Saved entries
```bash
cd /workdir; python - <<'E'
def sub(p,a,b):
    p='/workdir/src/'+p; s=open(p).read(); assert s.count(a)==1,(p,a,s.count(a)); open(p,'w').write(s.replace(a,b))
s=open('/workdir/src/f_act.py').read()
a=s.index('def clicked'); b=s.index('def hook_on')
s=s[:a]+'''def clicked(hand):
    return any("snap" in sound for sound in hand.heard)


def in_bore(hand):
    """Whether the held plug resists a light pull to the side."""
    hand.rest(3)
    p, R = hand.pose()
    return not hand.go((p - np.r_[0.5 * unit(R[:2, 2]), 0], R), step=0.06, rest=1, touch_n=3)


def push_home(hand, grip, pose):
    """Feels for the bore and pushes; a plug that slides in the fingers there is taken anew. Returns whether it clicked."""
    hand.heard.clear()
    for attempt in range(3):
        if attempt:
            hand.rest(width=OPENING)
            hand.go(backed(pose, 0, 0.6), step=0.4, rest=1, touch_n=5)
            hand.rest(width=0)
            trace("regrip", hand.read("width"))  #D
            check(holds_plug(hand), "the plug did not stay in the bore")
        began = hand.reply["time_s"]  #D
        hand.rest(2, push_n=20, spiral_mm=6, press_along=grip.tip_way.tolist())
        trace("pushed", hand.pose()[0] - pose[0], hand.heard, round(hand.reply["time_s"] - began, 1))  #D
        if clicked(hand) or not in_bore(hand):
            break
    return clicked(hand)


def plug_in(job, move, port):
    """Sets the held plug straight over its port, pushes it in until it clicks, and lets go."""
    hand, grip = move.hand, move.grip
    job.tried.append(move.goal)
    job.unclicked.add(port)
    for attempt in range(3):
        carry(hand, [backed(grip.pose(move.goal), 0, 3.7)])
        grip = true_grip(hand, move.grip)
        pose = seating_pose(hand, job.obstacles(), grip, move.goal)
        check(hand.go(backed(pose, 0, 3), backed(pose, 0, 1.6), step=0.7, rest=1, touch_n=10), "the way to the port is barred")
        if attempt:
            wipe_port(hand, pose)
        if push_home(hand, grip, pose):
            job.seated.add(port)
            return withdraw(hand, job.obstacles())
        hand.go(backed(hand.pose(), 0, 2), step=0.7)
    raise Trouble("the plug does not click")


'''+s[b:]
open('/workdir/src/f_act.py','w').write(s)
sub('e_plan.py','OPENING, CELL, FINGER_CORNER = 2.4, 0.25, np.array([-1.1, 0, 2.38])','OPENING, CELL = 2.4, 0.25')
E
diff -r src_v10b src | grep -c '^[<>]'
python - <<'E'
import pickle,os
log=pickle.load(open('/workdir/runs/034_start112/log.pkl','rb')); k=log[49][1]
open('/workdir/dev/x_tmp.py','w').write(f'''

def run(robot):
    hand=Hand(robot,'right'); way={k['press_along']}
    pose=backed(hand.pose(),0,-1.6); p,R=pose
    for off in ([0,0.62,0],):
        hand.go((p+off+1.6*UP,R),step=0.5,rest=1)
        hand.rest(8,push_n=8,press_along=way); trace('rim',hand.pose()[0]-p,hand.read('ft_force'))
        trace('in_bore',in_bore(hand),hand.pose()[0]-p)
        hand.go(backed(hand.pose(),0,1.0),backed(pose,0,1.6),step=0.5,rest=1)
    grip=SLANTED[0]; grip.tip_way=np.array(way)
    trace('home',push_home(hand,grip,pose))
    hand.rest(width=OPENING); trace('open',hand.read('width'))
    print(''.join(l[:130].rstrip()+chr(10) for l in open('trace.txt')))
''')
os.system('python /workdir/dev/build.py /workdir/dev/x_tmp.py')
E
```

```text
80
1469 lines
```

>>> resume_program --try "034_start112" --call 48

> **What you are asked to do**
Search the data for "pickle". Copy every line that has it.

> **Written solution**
import pickle,os
log=pickle.load(open('/workdir/runs/034_start112/log.pkl','rb')); k=log[49][1]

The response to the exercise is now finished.